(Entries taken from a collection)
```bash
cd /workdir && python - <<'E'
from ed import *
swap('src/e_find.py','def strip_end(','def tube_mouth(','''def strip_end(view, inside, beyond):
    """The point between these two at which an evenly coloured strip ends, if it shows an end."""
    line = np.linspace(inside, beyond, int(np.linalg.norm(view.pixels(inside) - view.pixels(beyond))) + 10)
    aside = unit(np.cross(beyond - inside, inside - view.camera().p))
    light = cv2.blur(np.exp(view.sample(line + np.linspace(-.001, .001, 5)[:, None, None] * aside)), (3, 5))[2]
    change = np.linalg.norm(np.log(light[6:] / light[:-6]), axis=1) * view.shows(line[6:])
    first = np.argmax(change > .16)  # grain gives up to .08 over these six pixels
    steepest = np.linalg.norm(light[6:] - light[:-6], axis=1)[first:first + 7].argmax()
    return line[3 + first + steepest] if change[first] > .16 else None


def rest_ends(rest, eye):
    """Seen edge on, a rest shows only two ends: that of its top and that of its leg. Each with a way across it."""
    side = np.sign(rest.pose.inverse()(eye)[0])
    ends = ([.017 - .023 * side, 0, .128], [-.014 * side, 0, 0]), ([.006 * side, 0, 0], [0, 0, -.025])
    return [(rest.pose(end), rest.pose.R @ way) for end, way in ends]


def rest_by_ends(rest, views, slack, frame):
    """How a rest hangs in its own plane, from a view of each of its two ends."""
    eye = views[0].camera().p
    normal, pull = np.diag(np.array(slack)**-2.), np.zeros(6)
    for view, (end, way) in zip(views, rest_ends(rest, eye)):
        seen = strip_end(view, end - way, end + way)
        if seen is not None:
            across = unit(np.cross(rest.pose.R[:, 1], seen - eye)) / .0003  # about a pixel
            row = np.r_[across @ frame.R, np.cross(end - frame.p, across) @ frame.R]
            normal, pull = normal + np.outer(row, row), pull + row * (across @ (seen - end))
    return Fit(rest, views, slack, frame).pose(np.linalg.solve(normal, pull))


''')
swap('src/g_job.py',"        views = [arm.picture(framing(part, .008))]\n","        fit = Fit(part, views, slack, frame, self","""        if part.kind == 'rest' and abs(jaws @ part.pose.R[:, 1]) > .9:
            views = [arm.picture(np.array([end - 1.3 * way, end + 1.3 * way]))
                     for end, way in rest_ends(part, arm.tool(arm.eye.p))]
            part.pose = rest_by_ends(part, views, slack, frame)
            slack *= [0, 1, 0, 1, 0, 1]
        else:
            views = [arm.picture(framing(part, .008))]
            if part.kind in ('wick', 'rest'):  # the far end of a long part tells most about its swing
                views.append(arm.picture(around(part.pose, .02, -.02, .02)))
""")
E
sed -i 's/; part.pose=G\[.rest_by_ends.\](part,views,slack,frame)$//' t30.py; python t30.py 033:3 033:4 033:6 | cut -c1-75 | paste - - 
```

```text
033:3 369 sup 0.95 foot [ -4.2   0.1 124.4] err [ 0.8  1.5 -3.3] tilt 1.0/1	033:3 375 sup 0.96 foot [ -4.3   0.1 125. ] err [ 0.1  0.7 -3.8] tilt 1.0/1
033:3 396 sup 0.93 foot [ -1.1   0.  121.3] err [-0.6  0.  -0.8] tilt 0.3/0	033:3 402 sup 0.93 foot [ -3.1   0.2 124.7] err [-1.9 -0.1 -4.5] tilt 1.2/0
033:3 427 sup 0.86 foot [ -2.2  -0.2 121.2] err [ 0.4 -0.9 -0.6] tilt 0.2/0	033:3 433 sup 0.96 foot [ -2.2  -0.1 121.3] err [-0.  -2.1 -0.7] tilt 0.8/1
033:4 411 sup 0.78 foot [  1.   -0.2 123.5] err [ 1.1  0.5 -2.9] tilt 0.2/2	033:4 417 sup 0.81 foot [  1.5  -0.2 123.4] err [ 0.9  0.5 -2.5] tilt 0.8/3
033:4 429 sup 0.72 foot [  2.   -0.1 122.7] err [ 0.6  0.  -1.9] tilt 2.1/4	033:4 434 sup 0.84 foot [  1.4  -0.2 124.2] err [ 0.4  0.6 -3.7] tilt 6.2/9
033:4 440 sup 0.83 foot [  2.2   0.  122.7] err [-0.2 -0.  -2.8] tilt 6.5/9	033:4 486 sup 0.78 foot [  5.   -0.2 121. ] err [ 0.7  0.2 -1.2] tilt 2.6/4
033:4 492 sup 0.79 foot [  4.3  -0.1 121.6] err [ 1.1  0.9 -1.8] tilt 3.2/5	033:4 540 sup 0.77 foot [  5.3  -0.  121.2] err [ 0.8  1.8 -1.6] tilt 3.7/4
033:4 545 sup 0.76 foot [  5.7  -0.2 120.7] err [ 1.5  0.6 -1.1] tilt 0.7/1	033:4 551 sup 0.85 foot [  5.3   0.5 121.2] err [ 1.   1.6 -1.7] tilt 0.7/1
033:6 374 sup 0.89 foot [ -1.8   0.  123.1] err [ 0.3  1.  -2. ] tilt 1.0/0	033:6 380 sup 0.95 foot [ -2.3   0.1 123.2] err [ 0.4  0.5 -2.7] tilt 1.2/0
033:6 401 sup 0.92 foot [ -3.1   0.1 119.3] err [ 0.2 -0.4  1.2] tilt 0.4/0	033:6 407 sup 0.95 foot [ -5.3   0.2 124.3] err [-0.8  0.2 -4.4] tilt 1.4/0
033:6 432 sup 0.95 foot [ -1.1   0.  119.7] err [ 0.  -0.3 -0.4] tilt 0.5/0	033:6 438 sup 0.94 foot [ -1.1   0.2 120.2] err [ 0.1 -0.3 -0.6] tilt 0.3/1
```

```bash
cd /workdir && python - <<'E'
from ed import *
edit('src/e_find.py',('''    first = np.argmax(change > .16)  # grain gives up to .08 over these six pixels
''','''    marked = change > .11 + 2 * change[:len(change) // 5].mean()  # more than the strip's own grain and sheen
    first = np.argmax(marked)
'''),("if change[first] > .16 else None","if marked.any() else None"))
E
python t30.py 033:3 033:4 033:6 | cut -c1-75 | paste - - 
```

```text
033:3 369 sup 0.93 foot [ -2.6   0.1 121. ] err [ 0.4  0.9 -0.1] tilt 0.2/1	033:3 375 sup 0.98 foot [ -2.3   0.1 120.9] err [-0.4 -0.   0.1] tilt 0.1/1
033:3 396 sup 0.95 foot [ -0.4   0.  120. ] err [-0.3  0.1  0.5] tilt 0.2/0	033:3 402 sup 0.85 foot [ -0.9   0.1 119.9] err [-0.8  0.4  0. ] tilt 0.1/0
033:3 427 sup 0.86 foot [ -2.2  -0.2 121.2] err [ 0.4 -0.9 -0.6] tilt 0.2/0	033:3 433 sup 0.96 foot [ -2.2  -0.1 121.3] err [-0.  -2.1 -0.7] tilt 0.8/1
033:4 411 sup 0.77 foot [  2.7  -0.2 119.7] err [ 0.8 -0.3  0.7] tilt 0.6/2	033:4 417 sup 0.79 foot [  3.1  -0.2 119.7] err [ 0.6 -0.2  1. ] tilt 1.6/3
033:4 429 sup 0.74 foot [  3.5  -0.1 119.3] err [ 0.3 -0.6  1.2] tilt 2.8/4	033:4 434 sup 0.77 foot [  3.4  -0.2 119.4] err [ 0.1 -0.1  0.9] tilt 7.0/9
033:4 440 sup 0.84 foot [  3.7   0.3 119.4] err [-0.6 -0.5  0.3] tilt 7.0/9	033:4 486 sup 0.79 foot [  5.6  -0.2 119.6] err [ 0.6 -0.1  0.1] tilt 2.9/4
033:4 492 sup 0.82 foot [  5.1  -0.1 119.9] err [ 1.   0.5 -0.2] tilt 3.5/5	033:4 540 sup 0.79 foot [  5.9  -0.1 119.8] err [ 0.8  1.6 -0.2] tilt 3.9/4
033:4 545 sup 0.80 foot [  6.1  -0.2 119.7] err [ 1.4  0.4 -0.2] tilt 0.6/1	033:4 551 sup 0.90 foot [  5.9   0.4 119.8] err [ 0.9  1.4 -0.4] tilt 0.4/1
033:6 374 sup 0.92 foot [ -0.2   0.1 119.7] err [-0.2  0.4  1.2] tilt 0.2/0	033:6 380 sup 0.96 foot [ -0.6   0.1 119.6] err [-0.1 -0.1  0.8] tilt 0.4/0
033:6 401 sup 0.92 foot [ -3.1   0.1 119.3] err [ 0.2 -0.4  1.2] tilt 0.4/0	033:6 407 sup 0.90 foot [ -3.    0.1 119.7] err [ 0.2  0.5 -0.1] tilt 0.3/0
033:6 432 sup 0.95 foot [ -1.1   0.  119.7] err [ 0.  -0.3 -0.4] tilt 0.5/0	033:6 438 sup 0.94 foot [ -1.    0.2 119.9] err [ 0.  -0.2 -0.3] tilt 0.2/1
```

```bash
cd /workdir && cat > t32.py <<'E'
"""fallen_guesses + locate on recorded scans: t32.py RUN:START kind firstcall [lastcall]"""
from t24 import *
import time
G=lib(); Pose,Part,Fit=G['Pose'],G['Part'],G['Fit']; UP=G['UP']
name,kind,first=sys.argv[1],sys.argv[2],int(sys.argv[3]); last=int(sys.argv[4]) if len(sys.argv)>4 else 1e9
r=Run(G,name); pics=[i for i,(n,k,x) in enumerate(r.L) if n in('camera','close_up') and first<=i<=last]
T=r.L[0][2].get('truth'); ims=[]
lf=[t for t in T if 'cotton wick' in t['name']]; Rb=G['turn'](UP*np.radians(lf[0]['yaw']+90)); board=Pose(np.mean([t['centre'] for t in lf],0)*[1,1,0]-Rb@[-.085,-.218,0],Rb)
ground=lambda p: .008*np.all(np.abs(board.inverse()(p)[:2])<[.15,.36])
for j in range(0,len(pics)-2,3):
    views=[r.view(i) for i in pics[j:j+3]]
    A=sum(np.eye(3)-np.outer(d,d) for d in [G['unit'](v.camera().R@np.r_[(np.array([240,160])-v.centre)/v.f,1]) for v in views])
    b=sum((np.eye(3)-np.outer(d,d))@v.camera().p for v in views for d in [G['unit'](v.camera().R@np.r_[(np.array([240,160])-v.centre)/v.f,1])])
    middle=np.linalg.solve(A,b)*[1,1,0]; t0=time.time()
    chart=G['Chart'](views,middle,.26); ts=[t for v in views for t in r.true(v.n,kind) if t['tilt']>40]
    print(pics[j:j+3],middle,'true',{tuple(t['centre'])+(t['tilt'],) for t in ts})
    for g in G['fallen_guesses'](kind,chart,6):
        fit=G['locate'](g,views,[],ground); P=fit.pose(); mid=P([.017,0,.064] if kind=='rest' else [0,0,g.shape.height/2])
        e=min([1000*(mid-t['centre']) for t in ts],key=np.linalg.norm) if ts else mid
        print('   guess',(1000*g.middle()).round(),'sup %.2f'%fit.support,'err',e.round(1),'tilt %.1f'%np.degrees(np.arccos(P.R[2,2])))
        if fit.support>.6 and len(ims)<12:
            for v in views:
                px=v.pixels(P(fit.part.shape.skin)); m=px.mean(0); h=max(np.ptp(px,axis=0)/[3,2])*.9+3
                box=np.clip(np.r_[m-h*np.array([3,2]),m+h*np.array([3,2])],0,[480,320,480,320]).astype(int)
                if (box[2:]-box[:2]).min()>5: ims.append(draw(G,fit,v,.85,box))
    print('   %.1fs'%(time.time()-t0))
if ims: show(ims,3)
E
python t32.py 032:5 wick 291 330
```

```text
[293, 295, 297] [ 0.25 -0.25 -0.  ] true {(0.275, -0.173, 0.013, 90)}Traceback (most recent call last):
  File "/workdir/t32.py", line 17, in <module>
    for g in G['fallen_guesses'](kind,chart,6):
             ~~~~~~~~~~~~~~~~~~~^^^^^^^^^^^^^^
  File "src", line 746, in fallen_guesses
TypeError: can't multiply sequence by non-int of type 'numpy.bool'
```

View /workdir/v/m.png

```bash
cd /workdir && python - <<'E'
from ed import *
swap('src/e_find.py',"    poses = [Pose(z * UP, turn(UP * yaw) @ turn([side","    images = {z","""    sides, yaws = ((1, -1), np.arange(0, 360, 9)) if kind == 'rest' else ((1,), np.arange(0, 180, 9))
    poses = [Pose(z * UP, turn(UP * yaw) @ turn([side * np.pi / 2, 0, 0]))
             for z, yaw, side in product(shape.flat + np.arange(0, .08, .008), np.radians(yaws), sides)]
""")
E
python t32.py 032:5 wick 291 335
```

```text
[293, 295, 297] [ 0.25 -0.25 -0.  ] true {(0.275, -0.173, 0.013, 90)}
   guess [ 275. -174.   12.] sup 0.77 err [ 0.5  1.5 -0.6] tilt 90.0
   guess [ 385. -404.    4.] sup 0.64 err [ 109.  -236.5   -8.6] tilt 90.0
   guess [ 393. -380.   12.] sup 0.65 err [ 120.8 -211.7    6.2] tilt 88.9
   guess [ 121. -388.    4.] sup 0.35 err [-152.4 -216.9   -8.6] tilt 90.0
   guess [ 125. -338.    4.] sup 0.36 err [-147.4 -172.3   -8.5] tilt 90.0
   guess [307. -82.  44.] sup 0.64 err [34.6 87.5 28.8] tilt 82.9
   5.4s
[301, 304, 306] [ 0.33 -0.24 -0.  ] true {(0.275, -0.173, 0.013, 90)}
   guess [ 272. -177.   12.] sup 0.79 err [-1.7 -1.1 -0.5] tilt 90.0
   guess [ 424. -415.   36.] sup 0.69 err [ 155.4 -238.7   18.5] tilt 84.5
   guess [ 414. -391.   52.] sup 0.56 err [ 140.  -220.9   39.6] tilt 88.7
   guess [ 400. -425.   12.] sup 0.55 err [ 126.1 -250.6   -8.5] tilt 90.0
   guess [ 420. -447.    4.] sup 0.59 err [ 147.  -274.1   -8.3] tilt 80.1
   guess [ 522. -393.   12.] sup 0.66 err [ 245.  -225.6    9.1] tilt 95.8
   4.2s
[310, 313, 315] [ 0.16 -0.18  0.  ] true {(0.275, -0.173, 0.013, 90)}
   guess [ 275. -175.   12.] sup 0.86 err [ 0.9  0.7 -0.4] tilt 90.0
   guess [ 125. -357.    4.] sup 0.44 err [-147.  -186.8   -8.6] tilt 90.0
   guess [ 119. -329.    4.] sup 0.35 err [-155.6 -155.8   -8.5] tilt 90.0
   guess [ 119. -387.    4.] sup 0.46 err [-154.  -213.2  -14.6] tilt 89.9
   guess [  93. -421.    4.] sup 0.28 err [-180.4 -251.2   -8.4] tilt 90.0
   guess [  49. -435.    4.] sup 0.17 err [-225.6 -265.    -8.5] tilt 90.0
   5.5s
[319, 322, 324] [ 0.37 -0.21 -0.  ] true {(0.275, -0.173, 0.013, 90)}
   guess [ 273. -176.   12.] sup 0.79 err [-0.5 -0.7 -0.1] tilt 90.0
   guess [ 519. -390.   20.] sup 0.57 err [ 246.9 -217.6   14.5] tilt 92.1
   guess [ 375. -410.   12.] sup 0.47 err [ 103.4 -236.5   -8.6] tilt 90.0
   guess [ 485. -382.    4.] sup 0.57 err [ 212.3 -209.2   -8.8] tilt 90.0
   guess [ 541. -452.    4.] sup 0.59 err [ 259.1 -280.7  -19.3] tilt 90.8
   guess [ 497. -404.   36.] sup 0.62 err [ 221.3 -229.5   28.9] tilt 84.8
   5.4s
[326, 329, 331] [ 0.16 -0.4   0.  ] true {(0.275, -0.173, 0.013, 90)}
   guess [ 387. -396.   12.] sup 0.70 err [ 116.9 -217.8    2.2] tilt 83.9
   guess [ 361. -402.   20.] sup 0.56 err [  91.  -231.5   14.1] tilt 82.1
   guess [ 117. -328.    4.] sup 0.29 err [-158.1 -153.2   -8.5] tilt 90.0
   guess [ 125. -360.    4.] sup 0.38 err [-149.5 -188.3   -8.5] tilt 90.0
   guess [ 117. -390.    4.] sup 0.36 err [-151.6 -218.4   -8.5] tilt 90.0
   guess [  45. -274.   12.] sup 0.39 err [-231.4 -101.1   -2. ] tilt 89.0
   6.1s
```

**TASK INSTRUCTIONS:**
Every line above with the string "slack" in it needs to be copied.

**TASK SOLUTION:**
def rest_by_ends(rest, views, slack, frame):
    normal, pull = np.diag(np.array(slack)**-2.), np.zeros(6)
    return Fit(rest, views, slack, frame).pose(np.linalg.solve(normal, pull))
swap('src/g_job.py',"        views = [arm.picture(framing(part, .008))]\n","        fit = Fit(part, views, slack, frame, self","""        if part.kind == 'rest' and abs(jaws @ part.pose.R[:, 1]) > .9:
            part.pose = rest_by_ends(part, views, slack, frame)
            slack *= [0, 1, 0, 1, 0, 1]
sed -i 's/; part.pose=G\[.rest_by_ends.\](part,views,slack,frame)$//' t30.py; python t30.py 033:3 033:4 033:6 | cut -c1-75 | paste - - 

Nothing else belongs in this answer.